Tiny Texas Town Prepares For Jeff Bezos Space Launch
MICHEL MARTIN, HOST:
Van Horn, Texas - population 2,000 - is preparing for its moment in the national spotlight. On Tuesday, Amazon founder Jeff Bezos plans to board a rocket there with his brother and two other passengers for a flight to the edge of space. The rocket was developed by the billionaire's own private space company, Blue Origin. Angela Kocherga of member station KTEP sent us this postcard from West Texas.
ANGELA KOCHERGA, BYLINE: Many people on Interstate 10 drive past Van Horn on the way to somewhere else, but a crowd is expected in town for Tuesday's launch. Van Horn is about 20 miles from where the Blue Origin rocket will take off from the launch site and about as close as the public is allowed to watch. Oscar Carrillo is the Culberson County sheriff.
OSCAR CARRILLO: Van Horn, you know, being put on the map, it's exciting for some. And there's going to be some that's going to benefit economically from it.
KOCHERGA: The historic ranching town is about 120 miles east of El Paso. North of here, there's oil and gas, traditional foundations of the Texas economy. But the region is now part of a modern-day private space race.
CARRILLO: I don't think people realize what they were doing out there north of here.
KOCHERGA: Bezos' company has been quietly operating from here since 2000. Blue Origin did not have a sign at the entrance of their launch facility until recently. Even so, Van Horn residents have figured out when there's a test flight, says the sheriff.
CARRILLO: We know something's brewing. And as many launches as they've had, we see the influx of Blue Origin people coming in to support the launch.
KOCHERGA: The spaceport's first launch with humans on board is a high-profile event that included auctioning off a seat on the rocket. Gilda Morales is a Culberson County commissioner and owns the Cactus Cantina and Grill.

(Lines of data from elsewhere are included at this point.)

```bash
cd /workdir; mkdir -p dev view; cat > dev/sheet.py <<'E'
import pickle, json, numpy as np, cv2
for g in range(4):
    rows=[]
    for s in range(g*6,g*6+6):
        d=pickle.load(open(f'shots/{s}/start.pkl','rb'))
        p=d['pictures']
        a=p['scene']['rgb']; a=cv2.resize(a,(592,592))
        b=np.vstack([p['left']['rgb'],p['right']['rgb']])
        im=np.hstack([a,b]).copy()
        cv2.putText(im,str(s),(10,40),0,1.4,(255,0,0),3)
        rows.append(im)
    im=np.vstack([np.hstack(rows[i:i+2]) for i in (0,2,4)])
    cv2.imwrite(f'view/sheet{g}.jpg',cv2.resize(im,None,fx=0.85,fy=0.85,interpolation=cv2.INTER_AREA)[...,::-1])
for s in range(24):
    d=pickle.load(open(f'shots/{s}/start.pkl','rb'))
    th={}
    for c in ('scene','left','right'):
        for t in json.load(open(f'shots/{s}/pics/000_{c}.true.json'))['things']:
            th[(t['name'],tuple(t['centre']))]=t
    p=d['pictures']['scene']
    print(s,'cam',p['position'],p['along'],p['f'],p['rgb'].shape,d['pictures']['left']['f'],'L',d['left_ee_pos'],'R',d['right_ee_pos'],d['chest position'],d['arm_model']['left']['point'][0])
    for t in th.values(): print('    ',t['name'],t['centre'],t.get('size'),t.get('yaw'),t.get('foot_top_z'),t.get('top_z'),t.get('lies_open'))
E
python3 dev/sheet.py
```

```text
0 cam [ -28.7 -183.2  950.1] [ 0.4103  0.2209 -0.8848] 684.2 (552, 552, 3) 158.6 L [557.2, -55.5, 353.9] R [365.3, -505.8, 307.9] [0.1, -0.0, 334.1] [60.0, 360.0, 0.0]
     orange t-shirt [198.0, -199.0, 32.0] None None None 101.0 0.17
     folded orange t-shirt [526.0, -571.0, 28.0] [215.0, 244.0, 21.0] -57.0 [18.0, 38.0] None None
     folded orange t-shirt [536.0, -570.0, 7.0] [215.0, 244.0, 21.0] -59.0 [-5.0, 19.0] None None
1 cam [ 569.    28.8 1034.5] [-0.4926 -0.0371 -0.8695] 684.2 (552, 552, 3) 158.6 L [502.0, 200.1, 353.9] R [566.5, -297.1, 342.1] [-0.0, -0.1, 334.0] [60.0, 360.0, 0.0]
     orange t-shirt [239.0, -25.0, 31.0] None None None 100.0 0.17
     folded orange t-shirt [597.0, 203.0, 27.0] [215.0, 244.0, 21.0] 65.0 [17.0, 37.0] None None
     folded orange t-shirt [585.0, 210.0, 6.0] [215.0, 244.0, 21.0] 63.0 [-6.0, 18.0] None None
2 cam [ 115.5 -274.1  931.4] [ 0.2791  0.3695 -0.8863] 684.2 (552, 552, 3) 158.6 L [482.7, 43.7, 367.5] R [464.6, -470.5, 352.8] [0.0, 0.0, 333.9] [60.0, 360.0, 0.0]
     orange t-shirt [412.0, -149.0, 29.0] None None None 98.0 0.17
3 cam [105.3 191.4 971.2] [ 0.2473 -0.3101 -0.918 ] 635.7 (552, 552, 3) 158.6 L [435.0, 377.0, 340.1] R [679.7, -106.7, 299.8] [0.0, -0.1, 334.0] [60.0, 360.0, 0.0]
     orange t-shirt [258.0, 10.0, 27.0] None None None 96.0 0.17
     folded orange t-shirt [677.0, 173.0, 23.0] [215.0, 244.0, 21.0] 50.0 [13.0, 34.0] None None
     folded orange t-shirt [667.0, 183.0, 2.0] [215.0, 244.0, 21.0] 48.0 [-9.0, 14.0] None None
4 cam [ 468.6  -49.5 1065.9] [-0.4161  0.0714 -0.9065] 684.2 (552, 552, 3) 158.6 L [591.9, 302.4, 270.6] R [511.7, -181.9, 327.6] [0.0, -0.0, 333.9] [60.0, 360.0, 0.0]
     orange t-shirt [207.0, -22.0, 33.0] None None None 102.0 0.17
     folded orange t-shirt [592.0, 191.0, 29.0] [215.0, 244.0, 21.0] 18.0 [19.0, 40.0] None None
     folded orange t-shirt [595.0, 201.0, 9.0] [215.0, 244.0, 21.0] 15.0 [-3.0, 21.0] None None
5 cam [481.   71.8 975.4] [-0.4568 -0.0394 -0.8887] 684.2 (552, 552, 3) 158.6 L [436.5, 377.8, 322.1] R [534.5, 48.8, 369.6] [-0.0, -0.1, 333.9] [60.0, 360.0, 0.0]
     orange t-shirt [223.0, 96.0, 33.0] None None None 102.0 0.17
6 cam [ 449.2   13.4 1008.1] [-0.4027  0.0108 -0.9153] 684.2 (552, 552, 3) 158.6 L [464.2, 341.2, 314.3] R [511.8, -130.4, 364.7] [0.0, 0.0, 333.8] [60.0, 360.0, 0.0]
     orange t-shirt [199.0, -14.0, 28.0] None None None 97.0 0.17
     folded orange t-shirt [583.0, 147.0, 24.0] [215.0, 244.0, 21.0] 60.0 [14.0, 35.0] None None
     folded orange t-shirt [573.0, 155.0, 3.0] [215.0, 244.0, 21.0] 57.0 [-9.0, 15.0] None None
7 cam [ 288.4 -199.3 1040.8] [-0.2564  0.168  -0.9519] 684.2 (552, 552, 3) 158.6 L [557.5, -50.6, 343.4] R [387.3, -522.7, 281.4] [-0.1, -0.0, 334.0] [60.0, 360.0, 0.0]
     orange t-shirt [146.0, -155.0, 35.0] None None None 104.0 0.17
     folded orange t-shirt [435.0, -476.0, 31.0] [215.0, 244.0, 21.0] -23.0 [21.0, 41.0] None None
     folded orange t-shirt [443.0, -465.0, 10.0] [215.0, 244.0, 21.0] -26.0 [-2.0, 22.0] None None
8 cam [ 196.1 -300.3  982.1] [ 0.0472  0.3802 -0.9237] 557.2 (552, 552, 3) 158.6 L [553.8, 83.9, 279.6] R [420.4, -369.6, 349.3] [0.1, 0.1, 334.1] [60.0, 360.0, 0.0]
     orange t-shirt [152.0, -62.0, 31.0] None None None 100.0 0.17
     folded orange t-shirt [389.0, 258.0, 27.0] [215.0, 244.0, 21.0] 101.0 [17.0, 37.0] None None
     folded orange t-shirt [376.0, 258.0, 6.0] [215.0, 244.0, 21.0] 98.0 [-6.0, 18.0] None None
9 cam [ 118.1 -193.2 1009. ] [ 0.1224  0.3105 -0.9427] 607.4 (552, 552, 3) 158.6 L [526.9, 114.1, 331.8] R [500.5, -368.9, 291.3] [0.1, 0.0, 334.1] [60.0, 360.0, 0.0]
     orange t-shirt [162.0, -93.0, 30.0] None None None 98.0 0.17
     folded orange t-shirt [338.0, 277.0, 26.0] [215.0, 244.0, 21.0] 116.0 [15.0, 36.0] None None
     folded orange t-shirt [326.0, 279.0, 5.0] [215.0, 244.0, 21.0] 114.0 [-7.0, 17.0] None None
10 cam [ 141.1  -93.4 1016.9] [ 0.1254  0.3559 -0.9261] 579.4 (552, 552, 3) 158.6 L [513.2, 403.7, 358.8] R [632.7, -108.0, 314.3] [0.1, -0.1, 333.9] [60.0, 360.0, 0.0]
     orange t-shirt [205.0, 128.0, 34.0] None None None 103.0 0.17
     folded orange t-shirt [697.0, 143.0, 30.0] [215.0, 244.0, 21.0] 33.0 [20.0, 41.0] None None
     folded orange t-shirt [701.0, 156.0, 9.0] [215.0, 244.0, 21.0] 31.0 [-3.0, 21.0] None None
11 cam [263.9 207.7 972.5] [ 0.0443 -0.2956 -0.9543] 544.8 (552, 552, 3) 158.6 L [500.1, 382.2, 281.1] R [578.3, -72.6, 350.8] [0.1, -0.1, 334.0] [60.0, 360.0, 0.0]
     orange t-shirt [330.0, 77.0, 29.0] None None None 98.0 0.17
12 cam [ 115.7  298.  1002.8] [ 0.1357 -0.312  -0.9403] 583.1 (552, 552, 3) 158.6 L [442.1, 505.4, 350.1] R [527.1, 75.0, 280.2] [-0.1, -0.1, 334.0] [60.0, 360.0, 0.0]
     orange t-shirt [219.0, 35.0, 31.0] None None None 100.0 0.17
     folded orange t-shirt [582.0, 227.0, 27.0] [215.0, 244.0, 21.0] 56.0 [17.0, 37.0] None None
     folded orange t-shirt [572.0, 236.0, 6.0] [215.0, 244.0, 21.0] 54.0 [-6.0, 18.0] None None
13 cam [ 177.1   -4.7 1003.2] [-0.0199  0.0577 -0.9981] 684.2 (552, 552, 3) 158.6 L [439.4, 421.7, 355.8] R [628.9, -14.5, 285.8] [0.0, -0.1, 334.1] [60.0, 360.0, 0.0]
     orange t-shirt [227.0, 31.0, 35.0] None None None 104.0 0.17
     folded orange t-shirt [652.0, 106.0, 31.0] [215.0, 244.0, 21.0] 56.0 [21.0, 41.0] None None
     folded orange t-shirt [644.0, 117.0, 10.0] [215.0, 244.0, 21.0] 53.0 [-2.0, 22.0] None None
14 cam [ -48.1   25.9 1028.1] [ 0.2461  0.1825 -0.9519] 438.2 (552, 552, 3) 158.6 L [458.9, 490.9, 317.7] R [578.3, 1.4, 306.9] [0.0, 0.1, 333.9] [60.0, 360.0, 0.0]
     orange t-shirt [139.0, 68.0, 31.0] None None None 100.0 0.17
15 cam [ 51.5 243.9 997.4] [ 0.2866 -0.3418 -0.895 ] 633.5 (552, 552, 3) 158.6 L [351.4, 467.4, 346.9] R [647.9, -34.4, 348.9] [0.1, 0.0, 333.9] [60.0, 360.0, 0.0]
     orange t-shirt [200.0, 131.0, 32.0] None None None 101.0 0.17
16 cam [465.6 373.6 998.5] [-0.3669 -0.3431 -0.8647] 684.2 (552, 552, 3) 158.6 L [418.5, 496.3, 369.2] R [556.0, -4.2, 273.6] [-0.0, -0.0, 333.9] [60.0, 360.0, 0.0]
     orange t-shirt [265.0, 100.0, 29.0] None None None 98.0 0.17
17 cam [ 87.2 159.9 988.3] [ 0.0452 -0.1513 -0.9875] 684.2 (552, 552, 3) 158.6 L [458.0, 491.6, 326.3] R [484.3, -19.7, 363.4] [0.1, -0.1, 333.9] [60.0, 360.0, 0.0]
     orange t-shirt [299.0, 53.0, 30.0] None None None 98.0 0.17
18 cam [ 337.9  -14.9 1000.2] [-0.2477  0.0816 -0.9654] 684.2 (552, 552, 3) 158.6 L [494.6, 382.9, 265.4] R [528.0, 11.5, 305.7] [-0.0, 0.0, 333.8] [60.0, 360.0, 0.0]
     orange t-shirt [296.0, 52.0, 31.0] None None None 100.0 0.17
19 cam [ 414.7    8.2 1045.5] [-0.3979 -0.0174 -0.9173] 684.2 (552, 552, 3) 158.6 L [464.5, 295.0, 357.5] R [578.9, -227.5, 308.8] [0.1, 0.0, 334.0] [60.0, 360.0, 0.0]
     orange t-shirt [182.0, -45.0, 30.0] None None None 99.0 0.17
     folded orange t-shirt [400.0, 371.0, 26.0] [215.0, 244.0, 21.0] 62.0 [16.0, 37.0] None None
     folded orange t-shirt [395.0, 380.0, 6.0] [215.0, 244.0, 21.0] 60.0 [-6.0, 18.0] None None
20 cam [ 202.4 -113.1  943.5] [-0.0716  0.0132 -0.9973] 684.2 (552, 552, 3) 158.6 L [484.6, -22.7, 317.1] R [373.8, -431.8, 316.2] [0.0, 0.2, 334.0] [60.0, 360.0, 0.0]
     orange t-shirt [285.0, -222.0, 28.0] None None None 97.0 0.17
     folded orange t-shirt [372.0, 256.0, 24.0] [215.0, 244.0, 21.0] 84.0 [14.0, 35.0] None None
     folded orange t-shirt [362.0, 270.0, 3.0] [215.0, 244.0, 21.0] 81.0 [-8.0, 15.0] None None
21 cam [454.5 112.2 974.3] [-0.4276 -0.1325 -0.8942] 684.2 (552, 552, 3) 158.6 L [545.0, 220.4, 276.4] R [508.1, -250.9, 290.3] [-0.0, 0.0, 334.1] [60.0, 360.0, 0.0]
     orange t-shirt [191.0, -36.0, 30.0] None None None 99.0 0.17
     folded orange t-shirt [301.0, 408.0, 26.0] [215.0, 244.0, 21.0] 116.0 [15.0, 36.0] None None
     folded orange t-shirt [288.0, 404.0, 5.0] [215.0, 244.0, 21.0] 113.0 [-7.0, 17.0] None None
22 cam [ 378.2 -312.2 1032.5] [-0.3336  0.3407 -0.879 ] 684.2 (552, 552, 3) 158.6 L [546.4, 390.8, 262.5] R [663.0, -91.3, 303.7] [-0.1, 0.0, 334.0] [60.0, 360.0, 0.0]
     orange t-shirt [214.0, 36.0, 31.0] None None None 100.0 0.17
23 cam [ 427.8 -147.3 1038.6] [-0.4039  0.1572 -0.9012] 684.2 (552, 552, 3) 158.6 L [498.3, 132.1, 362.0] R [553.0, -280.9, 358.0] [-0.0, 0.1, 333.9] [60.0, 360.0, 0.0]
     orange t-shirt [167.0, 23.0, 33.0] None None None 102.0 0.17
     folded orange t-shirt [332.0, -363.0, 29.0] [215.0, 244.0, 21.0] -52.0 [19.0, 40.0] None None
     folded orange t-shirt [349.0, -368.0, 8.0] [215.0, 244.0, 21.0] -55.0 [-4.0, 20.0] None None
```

GILDA MORALES: Kind of like "Cheers," where everybody knows your name.
KOCHERGA: She says many local residents are forced to leave for big cities to find work.
MORALES: We've been losing population. The young kids graduate, and hardly any of them come back. The old-timers are dying.
KOCHERGA: Morales came back here to take care of her aging parents. Every five years, those who moved away return for the Jubilee, a reunion of graduates from Van Horn High, home of the Eagles. This year, it happens to coincide with the launch.
MORALES: I think we have to pinch ourselves because we see it on TV. Then you walk outside - hey, that's happening here.
KOCHERGA: Morales hopes more young people will be able to build a future in their hometown.
MORALES: If there are good-paying jobs, maybe in - you know, with Blue Origin, why not here? Why leave to bigger towns?
KOCHERGA: According to Blue Origin, the company has 275 employees in West Texas but did not say how many live in Van Horn or what types of jobs they're doing. There are 50 additional contractors on site providing a range of services, from catering to maintenance work. All of the town's hotels have been booked solid for weeks, and restaurants are busy feeding all of the people coming to see Bezos' flight. In a place where people know their neighbors, Morales and others look forward to the opportunity to meet the elusive billionaire.
MORALES: We see him on television. We'd like to get to know him. I'm sure he's a very nice guy, but we don't see much of him. And I guess that goes with the territory of being a billionaire, people hitting him up. You know, we just want to get to know him.
KOCHERGA: For now, she and most residents will have to settle for a glimpse of Bezos' face painted on a mural in town with a rocket blasting off behind him. For NPR News, I'm Angela Kocherga in Van Horn.